In 1971 Merv Moriarty founded the Flying Art School, first known as EastAus Art School. Above is some old footage from 1982, produced by the ABC, showing Merv flying his light aircraft and some of the art classes that took place in remote parts of Australia.
On September 24, 1971 Merv Moriarty took off from Brisbane’s Archerfield Airport "with his newly acquired unrestricted pilots licence" on a 6,000 km solo flight to towns and centres along the coast north to Cairns, west to Mount Isa, returning to Archerfield via Longreach, Charleville, Roma and many smaller centres along the way. This was the beginning of the flying art school that he had worked toward for ages and the purpose of this first flight was to talk to representatives from the many towns and districts along the way, to tell them about his plans for the flying art school and to judge from their reaction, the viability of this school. The reaction was enthusiastic and EastAus the flying art school was born.
The following is his story of the creation and development of the early years of the Flying Art School.
I have decided to take up the challenge of writing down my memories of all the pain and the joy of my years as 'The Flying Artist'. It will take time, years perhaps so I will do a little, piece by piece, when I can manage to find the time and the courage to revisit this part of my life.
Some of you visiting this site from out there somewhere, may have attended flying art school workshops, or you may have been one of the few dedicated people who helped my then wife Helen and me to get it started. If you are one of these people and you would like to add something to the story please get in touch, or write your experiences down and send them to me. You can email me directly through the Contact Us section of this website or make some comments on Merv's Blog.
I would love to hear from you.
My wife Helen had just dropped me off at Archerfield Airport. It was one of those beautiful days that we always hoped for when we had something big to do more so, when the thing we were going to do is made much harder in bad weather. I loaded my luggage in the rear compartment and back seat of the aircraft I had hired from the Royal Queensland Flying School. It was with this school that I had done my flying training and the plane I had hired for the trip was one with which I was quite familiar, having flown it on many of my training flights, on my test flights and on the five hour solo cross country flight that all pilots must do as the final test before receiving their unrestricted pilots licence.
By the late 1960s I had established myself as an artist and an art educator and was asked by the Queensland University to conduct classes in visual studies for the Architecture Department. I was also asked by the head of the Australian Arts Council Queensland branch Dr Gertrude Langer to conduct workshops for the vacation schools at the Queensland University. Dr Langer also asked me to conduct workshops for the Arts Council in some isolated centres in Queensland. In response to expressed need for the opportunity to have access to good quality art education by many of the students who attended these workshops I came up with an answer to their needs in the form of the flying art school. But there is more to this part of the story and I will endeavour to get back to that. In order to get the flying art school up and running I had to train as a pilot, gaining an unrestricted pilots licence I set about forming the flying art school (called EastAus Art School).

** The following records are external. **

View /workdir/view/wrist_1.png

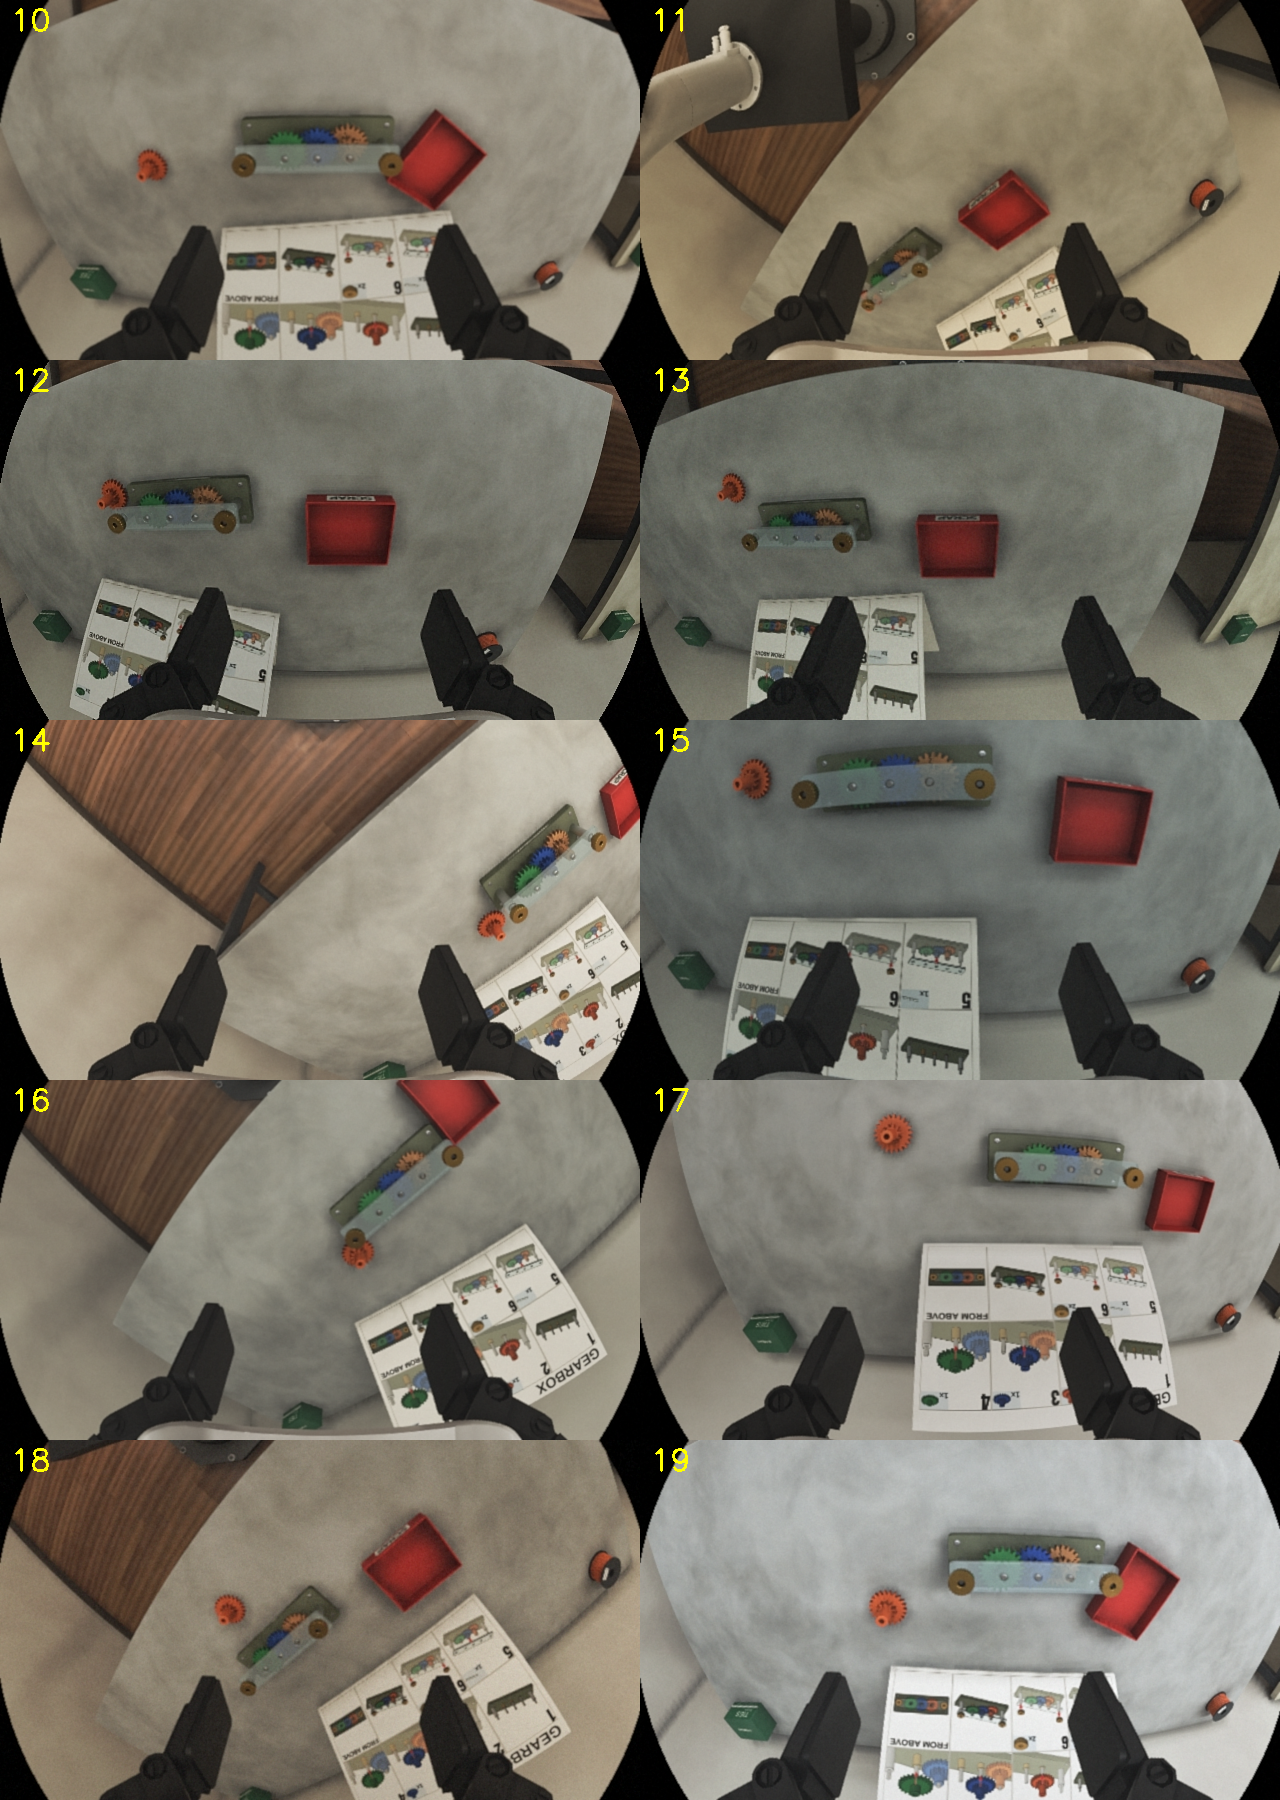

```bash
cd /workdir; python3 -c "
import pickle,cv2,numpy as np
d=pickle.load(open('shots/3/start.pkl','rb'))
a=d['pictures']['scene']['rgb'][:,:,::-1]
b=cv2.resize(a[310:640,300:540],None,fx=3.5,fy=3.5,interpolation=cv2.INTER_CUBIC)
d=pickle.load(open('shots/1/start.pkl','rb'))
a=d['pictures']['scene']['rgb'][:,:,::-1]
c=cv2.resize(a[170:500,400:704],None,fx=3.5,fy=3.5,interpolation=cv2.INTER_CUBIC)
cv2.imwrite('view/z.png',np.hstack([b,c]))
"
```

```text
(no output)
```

I filled in my flight plan for the first time without an instuctor or testing officer checking it out, and handed it in to the man behind the counter at the Archerfield Flight Centre.
I started the engine of the aircraft for the first of the flying art school trips with that queasy feeling that we get when we are under the equal and opposite influence of two powerful sensations, one of great expectation, the other, great trepidation.
I returned from that trip a week later utterly exhausted but excited about the possibilities of the flying art school. Somehow I seemed to think that all the effort of getting the school going was over and it would become easier from here. Oh dear!
Over the years of my commitment I wrote a series of 23 books of lessons to provide written technical information and established a visiting schedule that included some 26 centres over a distance of thousands of kilometres. I visited each centre four times a year.